Professional services firms are highly exposed to cyber attacks, which have increased in recent years, due to their collection of proprietary customer data and intellectual property they process or operate with.
Cyber mercenaries are increasingly targeting law firms to illegally obtain confidential or protected data that could tip the balance in courtrooms, the report stated.
“The ‘hackers-for-hire’ provide technical capabilities and deniability of involvement in the cyber attack should it be discovered,” the report noted.
Claims drivers apply across all professions and include phishing and spoofing frauds, third-party supply chain risks, ransomware or malware, a lack of adequate systems or controls, or data loss, the report added.
A cyber breach results in immediate first-party costs and disruption, “it can also result in significant regulatory exposures, including action from data protection authorities and considerable fines,” the report stated.
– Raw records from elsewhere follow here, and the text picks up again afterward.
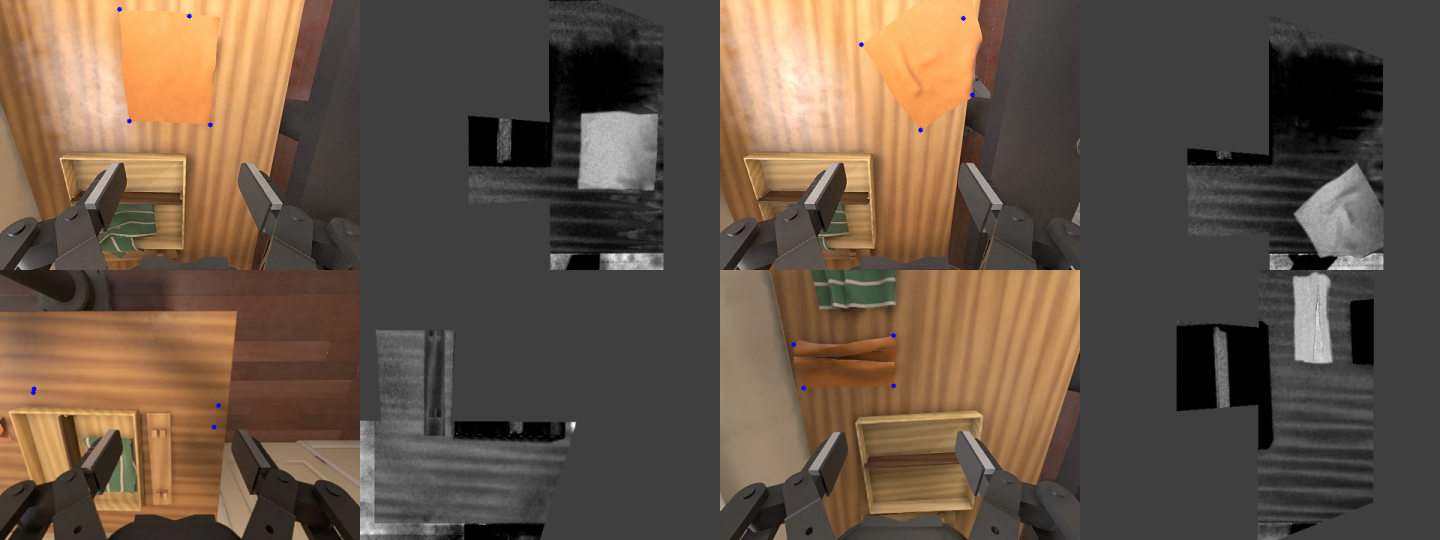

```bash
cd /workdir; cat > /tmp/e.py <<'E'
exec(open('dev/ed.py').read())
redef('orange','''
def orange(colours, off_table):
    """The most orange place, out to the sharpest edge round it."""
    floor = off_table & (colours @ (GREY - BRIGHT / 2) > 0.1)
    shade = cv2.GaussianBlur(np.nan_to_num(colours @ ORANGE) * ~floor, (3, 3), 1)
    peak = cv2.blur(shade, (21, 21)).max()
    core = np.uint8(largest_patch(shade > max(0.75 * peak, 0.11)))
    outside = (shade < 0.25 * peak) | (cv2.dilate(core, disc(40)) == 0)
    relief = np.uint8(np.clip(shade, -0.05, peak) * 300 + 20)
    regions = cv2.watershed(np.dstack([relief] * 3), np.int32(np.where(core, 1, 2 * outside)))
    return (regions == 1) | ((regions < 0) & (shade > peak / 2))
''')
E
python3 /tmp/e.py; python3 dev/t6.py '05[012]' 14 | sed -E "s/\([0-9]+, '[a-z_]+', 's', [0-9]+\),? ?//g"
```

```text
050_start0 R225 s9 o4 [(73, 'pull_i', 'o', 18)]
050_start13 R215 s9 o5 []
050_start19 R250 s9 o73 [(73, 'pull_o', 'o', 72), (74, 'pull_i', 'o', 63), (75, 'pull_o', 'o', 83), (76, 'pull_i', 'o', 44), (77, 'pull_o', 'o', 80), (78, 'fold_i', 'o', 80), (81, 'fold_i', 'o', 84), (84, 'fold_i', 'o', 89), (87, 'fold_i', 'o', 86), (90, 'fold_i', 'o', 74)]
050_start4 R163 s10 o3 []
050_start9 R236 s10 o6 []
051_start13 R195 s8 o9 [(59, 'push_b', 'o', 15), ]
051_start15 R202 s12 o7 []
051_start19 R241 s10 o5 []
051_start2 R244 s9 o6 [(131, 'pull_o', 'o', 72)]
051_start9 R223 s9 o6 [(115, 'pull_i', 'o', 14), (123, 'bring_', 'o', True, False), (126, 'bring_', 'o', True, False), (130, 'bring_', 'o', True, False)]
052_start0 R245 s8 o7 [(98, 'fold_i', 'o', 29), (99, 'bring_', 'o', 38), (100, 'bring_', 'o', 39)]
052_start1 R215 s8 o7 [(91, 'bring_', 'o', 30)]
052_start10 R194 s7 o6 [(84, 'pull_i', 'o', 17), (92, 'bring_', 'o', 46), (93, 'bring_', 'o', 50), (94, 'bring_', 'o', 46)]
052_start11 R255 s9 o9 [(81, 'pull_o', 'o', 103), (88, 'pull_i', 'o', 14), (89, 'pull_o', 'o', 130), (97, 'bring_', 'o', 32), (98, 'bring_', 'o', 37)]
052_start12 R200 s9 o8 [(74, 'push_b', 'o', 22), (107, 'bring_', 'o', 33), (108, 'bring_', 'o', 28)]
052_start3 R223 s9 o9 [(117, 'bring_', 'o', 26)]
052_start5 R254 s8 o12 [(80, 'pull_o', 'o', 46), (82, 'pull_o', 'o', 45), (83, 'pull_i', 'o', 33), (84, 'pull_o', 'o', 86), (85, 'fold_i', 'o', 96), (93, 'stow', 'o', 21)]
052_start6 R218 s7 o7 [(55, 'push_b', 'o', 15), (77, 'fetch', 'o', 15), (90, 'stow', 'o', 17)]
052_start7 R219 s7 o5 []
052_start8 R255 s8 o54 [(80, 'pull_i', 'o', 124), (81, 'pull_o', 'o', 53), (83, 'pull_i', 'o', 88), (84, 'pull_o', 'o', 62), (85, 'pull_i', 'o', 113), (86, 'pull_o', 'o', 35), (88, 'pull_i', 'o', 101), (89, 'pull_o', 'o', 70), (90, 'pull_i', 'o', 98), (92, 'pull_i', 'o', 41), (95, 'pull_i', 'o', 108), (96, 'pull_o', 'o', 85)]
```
Litigation by affected customers may follow, including large group claims.
Breaches can also lead to client and third-party liability claims, “with claimants alleging losses due to business interruption or leaked information.”
Reputational damage can also follow a breach, resulting in stock drops and securities claims, the report added.
Any oversight failures by professional firms will likely face scrutiny as more regulation addresses cybersecurity, AGCS noted.
Geopolitical, economic and market volatility ranked in category 3 (moderate impact to operations or loss severity could be expected).
“Regulatory exposures can arise for professionals acting for clients who may potentially be caught by a rapidly evolving sanctions regime, while for construction and design professionals, disruptions to supply chains could bring claims relating to project delays,” the report stated.
The inflationary environment also ranked in category 3.
Myriad potential exposures for professionals could result from a recession, “including insolvency-related exposures for auditors and insolvency practitioners, lenders’ claims for solicitors and valuers, and claims arising from due diligence against lawyers and accountants.”
In addition, financial services professionals could face mismanagement and suitability allegations relating to funds negatively impacted by high inflation.
The use of new technologies such as AI tools by professional services firms ranked in category 4 of exposure concerns (minor impact).
“While AI has the potential to operate as a risk reducer, as technological solutions evolve rapidly so do the potential claims drivers,” said Assef. “These include data privacy or copyright issues, the need to preserve confidentiality when using service providers, risks of errors being repeated in volume work, and the level of supervision involved in machine learning tasks.”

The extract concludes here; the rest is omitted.